A group of blue, green, and purple crochet dinosaurs pose above printed out crochet patterns.

Indeed, a recent body of research has surfaced the rhetorical power of craft. Heather Pristash, Inez Schnaechterle, and Sue Carter Wood (2009) identified needlework as a form of epideictic rhetoric, which forwards cultural values, encourages audiences to "imagine possibilities that need to be enacted in the world," and inspires action (p. 15). Crucially, these qualities emerge through both the final craft produced—including, say, a crocheted creature—and the process of crafting that object. Similar to Kaela Jubas and Jackie Seidel's (2016) reflections on their knitting circles as sites where they co-produced new knowledge and affective orientations toward the neoliberal academy, we find that the process of crocheting creatures generates new ideas and relationships.

Maureen Daly Goggin and Shirley K. Rose (2021) further explicated crafting as a material, embodied rhetorical practice of knowledge-making. For Goggin and Rose, "material practices, those the hands perform, are a form of knowing that (episteme), knowing how (techne), and wisdom making (phronesis)" (p. 4). In the case of crocheting, making requires reading patterns, decoding common stitch abbreviations, knowing how to form (and "frog," or undo) different stitches, and feeling out the right amount of tension for a project. With enough experience and creativity, crocheters also adapt existing patterns and invent new ones to suit their needs. As rhetoric, craft is situational and epistemological.

In addition to being both situation- and knowledge-based rhetoric, craft is methodological. Amanda R. Tachine and Z. Nicolazzo's (2022) description of weaving as "a long-standing practice of cultural survivance" (p. ix) recognized the power of craft to persist and resist colonizing powers. Building from Tachine and Nicolazzo's craft as survivance, Angie Morrill and Leilani Sabzalian (2022) offered their Indigenous survivance storytelling methodology. By offering examples of survivance work through storytelling, Morrill and Sabzallian illustrated how their "practices of recognition, of space-making, of crafty self-determination" (p. 39) facilitate decolonial inquiry and resistance through community relationalities. Understanding craft as survivance and survivance as methodology situates craft, in this context, as methodology.

Not only is craft inherently rhetorical, but rhetoric, as Gruwell (2022) put it, is "inherently crafty" (p. 7). As Gruwell explained, "craft helps rhetoric articulate the ethical implications and political consequences of the intra-actions that make it possible" (p. 41). The craftiness of rhetoric asks us to foreground rhetoric's political nature and its ability to make change through material collectives.

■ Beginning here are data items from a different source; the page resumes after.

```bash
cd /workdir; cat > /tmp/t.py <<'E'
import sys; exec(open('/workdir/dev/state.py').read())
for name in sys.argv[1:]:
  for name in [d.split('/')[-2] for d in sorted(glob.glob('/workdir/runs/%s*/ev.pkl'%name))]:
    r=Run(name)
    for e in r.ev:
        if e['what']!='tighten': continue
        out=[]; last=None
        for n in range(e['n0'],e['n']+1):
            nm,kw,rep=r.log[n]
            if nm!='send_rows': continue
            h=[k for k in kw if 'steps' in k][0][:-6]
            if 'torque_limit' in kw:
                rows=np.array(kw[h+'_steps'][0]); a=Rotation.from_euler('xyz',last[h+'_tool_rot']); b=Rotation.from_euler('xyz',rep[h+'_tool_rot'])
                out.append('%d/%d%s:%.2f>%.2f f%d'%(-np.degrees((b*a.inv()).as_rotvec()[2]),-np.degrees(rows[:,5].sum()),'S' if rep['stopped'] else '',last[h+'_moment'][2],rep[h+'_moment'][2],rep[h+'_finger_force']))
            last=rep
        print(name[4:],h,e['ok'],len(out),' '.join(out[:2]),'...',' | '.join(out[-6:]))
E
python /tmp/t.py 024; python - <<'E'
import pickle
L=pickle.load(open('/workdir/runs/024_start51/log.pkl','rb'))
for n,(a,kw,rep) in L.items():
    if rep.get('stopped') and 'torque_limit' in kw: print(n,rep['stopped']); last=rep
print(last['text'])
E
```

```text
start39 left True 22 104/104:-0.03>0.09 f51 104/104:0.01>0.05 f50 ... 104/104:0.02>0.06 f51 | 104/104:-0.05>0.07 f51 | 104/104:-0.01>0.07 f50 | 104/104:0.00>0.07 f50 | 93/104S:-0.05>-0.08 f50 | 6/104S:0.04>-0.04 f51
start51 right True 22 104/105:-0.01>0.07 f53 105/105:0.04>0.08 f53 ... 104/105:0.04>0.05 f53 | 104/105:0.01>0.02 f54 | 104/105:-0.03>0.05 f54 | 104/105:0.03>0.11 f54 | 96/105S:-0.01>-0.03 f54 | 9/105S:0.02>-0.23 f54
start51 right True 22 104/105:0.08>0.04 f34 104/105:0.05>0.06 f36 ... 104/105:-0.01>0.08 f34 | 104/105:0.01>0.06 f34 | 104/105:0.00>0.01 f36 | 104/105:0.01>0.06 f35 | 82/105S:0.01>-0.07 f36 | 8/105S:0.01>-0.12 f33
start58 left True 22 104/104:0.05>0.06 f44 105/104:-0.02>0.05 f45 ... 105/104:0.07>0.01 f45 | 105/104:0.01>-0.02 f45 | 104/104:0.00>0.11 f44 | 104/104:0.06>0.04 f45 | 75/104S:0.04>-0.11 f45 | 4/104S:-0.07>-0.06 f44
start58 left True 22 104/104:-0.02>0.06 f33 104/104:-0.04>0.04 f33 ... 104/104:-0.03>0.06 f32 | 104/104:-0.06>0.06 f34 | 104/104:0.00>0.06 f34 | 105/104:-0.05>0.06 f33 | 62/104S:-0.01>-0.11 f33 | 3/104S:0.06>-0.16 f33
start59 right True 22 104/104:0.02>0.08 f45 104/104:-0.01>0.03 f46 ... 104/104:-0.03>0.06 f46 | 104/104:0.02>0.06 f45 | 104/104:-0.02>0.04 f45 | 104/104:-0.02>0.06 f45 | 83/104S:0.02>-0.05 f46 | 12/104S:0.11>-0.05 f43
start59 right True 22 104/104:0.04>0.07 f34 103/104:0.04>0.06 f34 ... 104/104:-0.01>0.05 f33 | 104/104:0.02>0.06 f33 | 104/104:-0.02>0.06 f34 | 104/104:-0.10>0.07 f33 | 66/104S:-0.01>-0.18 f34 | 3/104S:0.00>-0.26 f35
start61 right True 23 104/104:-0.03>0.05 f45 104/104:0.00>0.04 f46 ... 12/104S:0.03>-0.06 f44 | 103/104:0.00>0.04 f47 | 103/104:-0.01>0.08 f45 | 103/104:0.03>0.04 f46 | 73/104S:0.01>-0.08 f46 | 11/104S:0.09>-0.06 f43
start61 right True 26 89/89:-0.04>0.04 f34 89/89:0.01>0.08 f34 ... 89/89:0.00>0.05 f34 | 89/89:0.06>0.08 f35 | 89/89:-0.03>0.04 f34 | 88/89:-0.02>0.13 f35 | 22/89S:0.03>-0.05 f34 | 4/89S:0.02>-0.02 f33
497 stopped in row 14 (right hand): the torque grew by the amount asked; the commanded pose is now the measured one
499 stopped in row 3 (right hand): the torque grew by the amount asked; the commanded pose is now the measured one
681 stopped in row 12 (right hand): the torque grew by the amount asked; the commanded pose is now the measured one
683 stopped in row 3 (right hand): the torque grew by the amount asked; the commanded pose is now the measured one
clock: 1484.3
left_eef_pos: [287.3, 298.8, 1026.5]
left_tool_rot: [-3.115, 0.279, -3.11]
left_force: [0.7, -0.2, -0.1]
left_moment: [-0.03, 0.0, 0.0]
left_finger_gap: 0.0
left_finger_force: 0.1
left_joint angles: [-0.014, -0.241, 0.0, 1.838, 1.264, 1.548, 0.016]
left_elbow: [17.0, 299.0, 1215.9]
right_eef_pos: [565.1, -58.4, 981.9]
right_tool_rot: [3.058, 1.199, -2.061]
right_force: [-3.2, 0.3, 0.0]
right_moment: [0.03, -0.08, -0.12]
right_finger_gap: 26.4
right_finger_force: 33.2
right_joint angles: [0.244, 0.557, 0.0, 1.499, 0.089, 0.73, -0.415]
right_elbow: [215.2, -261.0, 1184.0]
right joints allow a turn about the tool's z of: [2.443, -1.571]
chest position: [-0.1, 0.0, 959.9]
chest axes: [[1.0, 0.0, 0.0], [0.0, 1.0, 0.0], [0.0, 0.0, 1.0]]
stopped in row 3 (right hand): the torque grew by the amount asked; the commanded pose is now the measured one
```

Toward this end, Conference Creatures intentionally tugs on threads of craft's anticapitalist history. Both Goggin (2009) and Gruwell (2022) highlighted craft's place in the art/craft binary. While "art" tends to refer to laudable public creations coded as masculine, "craft" calls to mind supposedly unserious hobbies that are gendered as feminine. This harmful, patriarchal binary has not gone unchallenged, though. Gruwell (2022) recounted how the nineteenth-century Arts and Crafts movement, spurred by a Marxist resistance to capitalist industrialization, worked to "undo the strict binary that separated art from craft," recognizing how this differentiation "is gendered as well as classed" (p. 42–43). This movement further aimed to cement craft—both making and taking pleasure in crafts—as a right to which women and working-class people should have access. At its core, the Arts and Crafts movement "celebrated the individual laboring to produce honest, unique, and functional goods" (p. 42) against a backdrop of industrial alienation and commodification.

Crochet opossums, plants, pineapples, radishes, and cats are grouped on top of a wooden table among various Easter decorations.

By pursuing craft outside of the capitalist economy, Conference Creatures rejects market logics. Although we have received repeated suggestions to sell creatures, we stand firm in our belief in the value of gifting and reciprocity instead. Creating without the end goal of producing a commodity to be sold allows us to crochet free from worries about mistakes and the pressure of perfection. At the same time, we bring creatures into academic spaces and insist on the intellectual value of this praxis to push back on entrenched neoliberal ideologies. Following Jubas and Seidel (2016), we argue that each stitch that builds up Conference Creatures constitutes an "opening" or an invitation to reconsider and rework norms of productivity, efficiency, and labor. While we are gaining some amount of academic capital through theorizing Conference Creatures in the form of a scholarly publication, we do so out of necessity as graduate students, and out of a desire to transform our field from within.

Furthermore, while rejecting capitalist market logics, Conference Creatures as a project also aims to minimize colonial research logics. While Conference Creatures does not attempt to function at the level of Morrill and Sabzallian's (2022) Indigenous survivance, their methodology allows researchers to disrupt institutional and cultural hierarchies while creating practices of recognition within academic spaces. By stitching relationalities and crafts to our methods of inquiry and project design, Conference Creatures refuses traditional academic hierarchies within professional spaces and expands them. Inspired by the examples of Tachine and Nicolazzo (2022), along with Morrill and Sabzallian (2022), Conference Creatures might be understood as a small example of decolonial praxis.